Smartphone usage is generally one of rushed reading (boss’s top-posted E-mail), rarely longer reading (E-book), very often precise text duplication (passwords, a living hell on my iTouch).

Hence an intelligent system might use straight or tailled els in different circumstances, or at different point sizes.

Eventually somebody is going to mention that, like Segoe by Microsoft, Prelude is merely a clone of Avenir. I mean “mention” as in “level an accusation.”


Joe Clark
http://joeclark.org/

Posted

I was prepared to turn this job down when the VP of engineering sent me an email. He responded that this was not going to be like Windows or the Mac. I was skeptical, so I ticked off a list of capabilities that I felt were required in any model modern device, desktops included, to make me (users) happy. (I ticked off exactly the same list here sometime ago to dead silence). This client though, he said "We can do that... all of it!" The Pre is typographically for real: it uses TT, it scales according to code, it's got a sweet rendering, OT is supported and feature acceptance expanding, 180 dpi!, integer metrics, font fidelity and open.

I hear what's being asked of the some-serif, and will endeavor to please, thank you.

Read on! Hug a Tree!

Cheers!

Posted

>He responded that this was not going to be like Windows or the Mac.

That's exactly what struck me when I first saw the interface (before knowing David and Tom were involved) when looking at videos and static shots like these was that with good interface design, and a high-res display, the need for font tricks like cap I, and ClearType is diminished. Not sure the Pre is there yet, but seems to be headed in the right direction.

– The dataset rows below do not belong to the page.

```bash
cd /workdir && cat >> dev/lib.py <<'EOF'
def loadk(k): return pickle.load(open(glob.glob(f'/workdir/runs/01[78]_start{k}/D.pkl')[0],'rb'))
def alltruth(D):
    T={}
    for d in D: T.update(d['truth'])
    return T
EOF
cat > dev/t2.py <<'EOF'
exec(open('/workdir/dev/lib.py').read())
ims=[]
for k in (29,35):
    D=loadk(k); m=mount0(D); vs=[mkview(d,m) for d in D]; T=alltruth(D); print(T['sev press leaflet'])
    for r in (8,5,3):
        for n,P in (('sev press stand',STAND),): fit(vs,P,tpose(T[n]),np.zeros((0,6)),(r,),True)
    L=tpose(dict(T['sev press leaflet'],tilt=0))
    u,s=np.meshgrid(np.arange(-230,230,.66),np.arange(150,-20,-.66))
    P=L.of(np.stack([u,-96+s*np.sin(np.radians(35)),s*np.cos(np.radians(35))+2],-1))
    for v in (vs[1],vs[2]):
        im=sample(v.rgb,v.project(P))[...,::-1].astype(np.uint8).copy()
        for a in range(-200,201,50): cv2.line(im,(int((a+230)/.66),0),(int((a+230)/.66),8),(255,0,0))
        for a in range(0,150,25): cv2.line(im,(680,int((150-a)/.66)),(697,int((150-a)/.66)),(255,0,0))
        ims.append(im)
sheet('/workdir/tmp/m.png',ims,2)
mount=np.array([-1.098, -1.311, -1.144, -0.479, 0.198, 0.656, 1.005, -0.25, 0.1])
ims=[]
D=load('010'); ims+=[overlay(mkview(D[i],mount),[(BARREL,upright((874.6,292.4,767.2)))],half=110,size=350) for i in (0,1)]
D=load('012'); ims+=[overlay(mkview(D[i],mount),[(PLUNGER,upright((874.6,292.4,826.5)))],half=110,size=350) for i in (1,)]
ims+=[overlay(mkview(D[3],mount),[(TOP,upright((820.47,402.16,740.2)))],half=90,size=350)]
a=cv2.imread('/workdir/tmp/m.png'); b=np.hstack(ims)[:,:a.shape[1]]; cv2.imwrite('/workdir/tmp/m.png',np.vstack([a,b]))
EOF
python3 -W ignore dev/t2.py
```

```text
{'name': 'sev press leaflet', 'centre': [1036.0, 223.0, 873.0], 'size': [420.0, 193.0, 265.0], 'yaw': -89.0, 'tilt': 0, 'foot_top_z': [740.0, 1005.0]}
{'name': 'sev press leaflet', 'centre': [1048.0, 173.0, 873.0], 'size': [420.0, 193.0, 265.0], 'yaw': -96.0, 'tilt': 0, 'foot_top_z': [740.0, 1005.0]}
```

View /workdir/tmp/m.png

PS. What surprised me was lack of sub-pixel positioning in the browser. But that could be a webkit / perf trade-off.

Posted

OT is supported and feature acceptance expanding

Could you say more about this? (Or perhaps a link to further information?)

Posted

Eventually somebody is going to mention that, like Segoe by Microsoft, Prelude is merely a clone of Avenir.

And then someone else will mention that Avenir is merely a clone of Nobel.

Posted

Actually the Starling 'ultra', now the featured face, has old style stress, like the regular, whereas Times Bold has 'modern' vertical stress. Of course Mike Parker says its the original, and Times the copy. I wonder what all the differences are...

Posted

>Do Avenir and Frutiger look alike to you, Joe? :)

I've seen the secret Linotype roadmap - next year they ship Frutenir - then year after next it's Frutenir Next.